Bacaan: Keluaran 1-2
Fokus: Keluaran 2:23-25

TUHAN TAK PERNAH LUPA AKAN JANJI-NYA

Setelah Yusuf meninggal dunia dan lama setelah itu, seiring anak-anak Yakub beranak-cucu memenuhi Mesir, bergantilah dinasti yang menguasai Mesir. Saat itu kerajaan Mesir dipimpin oleh Firaun yang sangat jahat. Ia bertanggungjawab atas perbudakan umat Israel dan pembunuhan anak-anak lelaki Israel. Kehidupan umat Israel sangat menderita di bawah kepemimpinan raja ini.
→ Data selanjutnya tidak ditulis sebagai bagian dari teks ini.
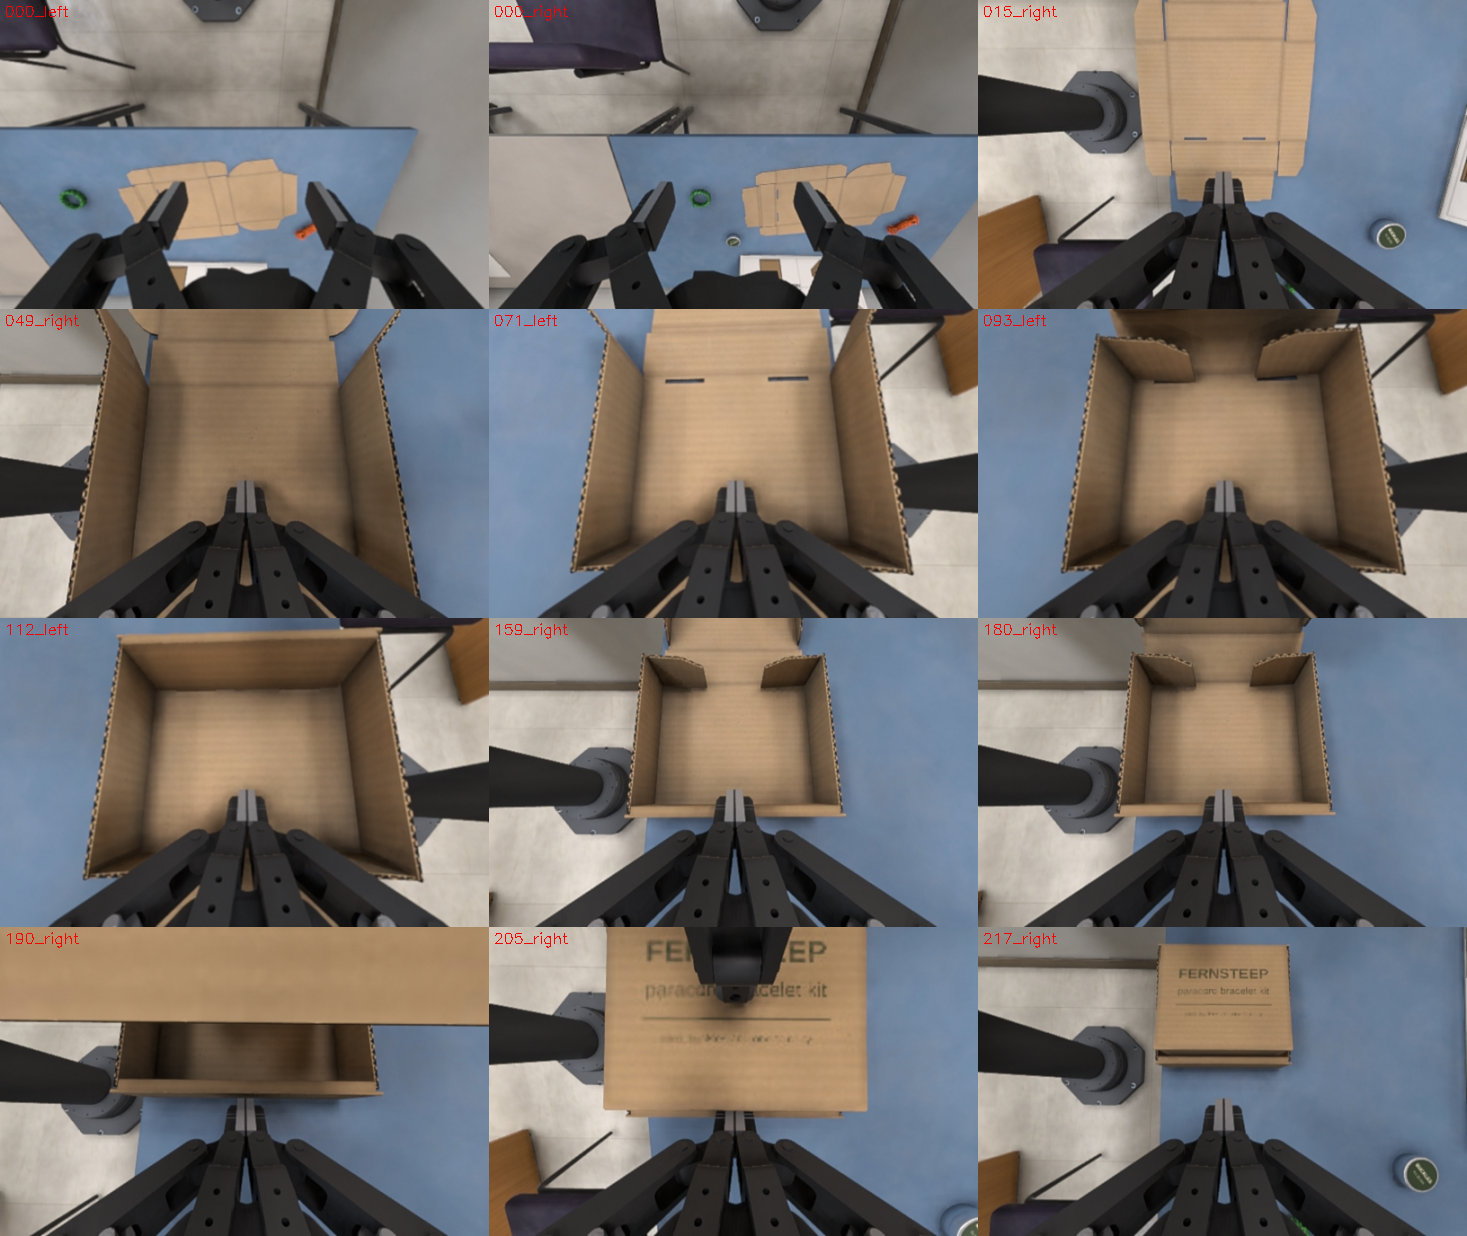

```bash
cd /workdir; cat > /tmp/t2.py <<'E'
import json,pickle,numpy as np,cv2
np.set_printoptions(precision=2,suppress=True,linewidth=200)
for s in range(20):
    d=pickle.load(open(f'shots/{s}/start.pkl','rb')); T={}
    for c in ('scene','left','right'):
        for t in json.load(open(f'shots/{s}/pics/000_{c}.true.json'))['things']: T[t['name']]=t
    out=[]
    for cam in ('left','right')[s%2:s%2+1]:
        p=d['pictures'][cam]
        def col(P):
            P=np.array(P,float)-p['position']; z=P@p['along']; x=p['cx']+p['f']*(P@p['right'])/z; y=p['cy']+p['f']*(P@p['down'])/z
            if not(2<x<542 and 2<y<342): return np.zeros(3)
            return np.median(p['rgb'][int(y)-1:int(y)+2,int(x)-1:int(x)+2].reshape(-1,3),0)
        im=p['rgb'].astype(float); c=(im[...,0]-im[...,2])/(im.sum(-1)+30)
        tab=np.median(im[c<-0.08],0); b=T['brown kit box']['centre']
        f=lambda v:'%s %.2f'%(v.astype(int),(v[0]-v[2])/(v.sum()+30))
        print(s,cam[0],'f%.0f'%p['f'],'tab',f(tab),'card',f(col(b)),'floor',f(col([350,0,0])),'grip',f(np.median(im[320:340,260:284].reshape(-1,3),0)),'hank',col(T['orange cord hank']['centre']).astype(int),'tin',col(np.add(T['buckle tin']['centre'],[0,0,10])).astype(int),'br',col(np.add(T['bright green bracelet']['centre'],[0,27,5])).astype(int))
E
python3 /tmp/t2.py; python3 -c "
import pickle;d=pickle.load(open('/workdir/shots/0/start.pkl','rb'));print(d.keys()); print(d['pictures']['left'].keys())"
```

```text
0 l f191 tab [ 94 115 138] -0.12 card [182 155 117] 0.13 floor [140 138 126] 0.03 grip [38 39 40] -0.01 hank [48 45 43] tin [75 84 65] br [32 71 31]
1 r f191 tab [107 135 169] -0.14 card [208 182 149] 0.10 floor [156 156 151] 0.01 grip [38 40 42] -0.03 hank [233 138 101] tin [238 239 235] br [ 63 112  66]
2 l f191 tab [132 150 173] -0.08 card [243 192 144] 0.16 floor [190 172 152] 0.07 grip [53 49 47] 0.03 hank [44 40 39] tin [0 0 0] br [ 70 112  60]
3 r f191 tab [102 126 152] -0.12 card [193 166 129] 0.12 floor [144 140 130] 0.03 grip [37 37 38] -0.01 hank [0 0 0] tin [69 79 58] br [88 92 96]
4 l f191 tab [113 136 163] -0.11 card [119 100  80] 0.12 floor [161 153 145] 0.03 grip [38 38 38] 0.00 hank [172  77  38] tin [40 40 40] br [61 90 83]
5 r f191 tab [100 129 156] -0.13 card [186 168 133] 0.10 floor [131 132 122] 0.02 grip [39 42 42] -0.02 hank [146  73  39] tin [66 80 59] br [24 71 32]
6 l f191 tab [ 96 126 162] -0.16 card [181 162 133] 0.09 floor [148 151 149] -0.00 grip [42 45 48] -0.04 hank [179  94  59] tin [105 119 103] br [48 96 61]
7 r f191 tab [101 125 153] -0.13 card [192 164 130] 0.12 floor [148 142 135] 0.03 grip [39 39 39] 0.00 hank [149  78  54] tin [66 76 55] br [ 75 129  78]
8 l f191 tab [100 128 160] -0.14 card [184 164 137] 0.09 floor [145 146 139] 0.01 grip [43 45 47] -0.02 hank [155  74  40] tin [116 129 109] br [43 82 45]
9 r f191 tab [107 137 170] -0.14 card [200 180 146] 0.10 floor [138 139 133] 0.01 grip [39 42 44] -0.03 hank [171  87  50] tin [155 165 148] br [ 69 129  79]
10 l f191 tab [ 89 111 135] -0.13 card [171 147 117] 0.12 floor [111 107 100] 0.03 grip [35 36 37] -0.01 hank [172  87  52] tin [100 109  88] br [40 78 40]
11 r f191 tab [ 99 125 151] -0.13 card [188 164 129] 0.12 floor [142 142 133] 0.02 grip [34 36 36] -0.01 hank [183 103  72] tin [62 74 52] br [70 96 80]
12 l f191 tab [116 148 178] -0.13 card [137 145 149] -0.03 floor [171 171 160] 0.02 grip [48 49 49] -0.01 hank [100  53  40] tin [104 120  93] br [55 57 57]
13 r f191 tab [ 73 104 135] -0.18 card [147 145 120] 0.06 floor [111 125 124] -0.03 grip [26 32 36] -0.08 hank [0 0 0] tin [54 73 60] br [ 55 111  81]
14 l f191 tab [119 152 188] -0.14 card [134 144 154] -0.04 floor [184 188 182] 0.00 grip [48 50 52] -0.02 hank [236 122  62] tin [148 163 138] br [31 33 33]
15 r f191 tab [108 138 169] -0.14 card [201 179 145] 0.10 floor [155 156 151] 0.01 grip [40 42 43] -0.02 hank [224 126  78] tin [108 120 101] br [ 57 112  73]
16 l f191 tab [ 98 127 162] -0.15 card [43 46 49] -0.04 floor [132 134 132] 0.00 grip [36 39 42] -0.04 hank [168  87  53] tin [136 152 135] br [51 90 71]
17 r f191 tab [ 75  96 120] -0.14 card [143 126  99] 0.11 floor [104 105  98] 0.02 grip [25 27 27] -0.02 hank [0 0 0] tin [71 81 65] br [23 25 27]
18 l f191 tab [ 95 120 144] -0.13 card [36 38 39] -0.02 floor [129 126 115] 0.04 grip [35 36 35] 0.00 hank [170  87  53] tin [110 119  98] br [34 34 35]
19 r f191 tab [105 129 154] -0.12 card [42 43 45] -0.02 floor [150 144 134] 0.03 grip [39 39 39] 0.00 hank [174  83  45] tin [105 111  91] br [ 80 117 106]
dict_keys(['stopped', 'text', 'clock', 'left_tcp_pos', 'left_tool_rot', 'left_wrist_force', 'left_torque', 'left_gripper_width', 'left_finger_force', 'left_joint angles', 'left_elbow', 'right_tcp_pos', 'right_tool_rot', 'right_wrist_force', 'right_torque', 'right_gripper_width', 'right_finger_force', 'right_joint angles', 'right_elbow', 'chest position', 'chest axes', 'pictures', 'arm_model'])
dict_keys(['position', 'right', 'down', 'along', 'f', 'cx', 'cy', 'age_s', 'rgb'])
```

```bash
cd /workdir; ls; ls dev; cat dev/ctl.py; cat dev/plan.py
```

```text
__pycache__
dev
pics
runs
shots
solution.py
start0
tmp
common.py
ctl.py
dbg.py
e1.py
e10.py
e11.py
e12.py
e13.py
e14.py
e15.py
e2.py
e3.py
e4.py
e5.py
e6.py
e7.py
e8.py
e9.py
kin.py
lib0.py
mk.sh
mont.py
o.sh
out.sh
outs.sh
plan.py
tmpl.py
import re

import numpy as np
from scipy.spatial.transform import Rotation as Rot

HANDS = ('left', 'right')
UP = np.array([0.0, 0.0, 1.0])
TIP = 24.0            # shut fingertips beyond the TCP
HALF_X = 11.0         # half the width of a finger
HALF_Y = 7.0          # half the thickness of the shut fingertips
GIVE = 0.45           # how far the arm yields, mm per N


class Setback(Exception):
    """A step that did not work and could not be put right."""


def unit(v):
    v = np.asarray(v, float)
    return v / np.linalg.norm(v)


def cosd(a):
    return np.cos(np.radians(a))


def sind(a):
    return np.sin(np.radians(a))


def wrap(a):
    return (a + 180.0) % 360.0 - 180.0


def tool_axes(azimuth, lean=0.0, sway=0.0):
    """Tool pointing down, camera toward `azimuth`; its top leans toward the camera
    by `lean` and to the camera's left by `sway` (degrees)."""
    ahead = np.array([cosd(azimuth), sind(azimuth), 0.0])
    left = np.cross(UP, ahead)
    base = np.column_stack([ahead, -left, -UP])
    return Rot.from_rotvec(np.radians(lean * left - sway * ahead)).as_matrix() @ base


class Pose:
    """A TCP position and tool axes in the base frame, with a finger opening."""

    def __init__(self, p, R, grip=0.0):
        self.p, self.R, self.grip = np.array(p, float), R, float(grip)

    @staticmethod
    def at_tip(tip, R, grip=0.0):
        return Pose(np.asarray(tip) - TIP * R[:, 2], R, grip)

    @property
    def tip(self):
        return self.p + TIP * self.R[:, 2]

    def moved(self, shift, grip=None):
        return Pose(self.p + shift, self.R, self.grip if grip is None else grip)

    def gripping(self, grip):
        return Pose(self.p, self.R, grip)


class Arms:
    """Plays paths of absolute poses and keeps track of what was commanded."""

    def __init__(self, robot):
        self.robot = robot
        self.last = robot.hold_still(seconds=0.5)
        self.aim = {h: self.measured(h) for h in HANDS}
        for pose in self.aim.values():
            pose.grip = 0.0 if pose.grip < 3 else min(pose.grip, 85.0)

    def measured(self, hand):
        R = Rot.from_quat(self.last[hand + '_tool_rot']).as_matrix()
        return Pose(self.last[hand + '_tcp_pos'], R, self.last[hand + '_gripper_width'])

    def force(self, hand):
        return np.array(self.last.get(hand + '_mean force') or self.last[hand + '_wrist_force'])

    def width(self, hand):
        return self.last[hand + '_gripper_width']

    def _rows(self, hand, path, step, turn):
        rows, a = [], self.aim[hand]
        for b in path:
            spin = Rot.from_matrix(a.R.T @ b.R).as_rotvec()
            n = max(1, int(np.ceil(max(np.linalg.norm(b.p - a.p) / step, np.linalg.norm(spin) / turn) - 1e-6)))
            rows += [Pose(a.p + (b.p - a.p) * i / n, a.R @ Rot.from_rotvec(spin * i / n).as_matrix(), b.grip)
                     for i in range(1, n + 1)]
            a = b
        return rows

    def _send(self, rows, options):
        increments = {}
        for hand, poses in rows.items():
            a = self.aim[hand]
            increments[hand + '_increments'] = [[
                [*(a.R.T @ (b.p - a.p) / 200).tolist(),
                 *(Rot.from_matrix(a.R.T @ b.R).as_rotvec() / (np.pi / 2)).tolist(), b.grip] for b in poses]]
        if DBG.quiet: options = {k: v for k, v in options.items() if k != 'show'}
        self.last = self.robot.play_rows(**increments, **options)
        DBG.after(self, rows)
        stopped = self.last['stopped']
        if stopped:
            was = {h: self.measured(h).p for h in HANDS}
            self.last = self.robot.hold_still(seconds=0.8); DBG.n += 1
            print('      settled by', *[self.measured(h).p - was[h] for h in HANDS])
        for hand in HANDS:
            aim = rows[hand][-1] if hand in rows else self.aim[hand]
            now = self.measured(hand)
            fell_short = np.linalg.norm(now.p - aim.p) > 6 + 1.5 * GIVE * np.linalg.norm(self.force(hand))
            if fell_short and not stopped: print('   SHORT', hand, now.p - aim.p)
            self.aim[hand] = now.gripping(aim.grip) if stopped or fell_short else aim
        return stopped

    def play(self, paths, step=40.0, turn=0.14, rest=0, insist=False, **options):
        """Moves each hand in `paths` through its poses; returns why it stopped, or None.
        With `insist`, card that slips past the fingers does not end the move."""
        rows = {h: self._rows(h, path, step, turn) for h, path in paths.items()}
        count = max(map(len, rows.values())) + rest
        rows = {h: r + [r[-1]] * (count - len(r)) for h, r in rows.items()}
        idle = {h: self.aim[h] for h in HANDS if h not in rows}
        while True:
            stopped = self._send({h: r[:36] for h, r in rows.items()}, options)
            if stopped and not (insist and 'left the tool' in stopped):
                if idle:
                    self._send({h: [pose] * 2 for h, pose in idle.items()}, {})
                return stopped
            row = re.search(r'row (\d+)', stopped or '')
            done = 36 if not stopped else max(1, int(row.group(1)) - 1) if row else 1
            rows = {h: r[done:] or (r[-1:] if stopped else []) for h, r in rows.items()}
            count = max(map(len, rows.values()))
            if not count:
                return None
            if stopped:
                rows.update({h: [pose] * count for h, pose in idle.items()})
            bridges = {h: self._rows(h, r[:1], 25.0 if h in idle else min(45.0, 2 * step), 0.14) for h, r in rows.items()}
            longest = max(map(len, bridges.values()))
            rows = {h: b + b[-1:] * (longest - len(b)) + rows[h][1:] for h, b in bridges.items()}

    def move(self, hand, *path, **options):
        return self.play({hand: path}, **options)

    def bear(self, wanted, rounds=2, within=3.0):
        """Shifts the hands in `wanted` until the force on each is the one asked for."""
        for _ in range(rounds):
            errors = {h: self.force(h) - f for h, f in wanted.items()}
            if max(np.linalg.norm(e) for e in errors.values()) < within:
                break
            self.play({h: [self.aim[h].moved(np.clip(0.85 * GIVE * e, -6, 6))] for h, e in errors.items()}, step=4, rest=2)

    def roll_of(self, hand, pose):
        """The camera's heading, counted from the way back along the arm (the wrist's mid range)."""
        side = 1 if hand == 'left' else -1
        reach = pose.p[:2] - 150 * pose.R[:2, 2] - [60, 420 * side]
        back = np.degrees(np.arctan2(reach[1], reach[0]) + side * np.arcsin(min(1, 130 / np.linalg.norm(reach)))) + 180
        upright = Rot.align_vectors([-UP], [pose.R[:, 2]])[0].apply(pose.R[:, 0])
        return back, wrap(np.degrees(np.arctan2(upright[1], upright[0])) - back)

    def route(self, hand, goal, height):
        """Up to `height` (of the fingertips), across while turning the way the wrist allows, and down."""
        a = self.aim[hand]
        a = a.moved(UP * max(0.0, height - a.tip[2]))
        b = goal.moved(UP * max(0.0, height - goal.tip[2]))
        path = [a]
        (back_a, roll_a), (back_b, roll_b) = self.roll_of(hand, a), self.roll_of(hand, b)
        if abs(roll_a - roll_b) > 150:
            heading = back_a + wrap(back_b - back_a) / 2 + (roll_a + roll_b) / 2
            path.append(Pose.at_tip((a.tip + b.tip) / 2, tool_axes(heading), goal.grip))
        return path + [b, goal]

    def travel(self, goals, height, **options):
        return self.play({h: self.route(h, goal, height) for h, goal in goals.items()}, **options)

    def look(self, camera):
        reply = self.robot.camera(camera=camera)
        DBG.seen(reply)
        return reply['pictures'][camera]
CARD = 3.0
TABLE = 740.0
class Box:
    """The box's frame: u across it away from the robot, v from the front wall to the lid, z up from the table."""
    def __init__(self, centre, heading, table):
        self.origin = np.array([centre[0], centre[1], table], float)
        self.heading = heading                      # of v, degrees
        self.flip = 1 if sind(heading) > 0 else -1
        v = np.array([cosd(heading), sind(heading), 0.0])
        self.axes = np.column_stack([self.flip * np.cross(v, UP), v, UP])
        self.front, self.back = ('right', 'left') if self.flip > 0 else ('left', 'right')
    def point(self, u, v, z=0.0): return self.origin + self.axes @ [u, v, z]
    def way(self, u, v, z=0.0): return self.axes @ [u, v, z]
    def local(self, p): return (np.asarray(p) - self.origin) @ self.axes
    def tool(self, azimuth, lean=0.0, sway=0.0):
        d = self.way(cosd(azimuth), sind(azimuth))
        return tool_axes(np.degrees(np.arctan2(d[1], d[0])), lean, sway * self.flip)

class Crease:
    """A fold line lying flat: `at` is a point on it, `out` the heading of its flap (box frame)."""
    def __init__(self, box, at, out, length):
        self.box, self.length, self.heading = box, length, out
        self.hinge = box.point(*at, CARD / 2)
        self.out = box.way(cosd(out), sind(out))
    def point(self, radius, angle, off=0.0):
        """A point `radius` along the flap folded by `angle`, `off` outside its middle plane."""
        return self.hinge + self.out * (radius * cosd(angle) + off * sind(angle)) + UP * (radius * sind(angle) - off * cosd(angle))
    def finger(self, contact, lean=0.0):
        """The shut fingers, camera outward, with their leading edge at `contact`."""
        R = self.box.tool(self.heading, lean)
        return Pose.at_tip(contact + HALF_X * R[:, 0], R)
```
Umat Israel menjerit dan meratap atas perbudakan itu. Jeritan minta tolong tersebut sampai kepada Tuhan. Ada empat kata kerja yang dipakai untuk tindakan Tuhan atas hal ini, yaitu “mendengar”, “mengingat”, “melihat” dan “memperhatikan”. Kata “mendengar” yang dipakai di sini berarti “mendengar doa”. Teriakan minta tolong dari orang Israel tersebut adalah sebuah doa yang didengar oleh Tuhan. Ketika Dia mendengar doa umat-Nya, maka Ia mengingat akan perjanjian-Nya dengan Abraham, Ishak dan Yakub, bahwa tanah Kanaan telah diberikan kepada umat Israel. Sebagai tindakan mendengar dan mengingat tersebut, maka Ia “melihat”. Kata “melihat” berarti Ia peduli akan penderitaan umat-Nya. Maka Ia “memperhatikan”, yang artinya “bertindak”.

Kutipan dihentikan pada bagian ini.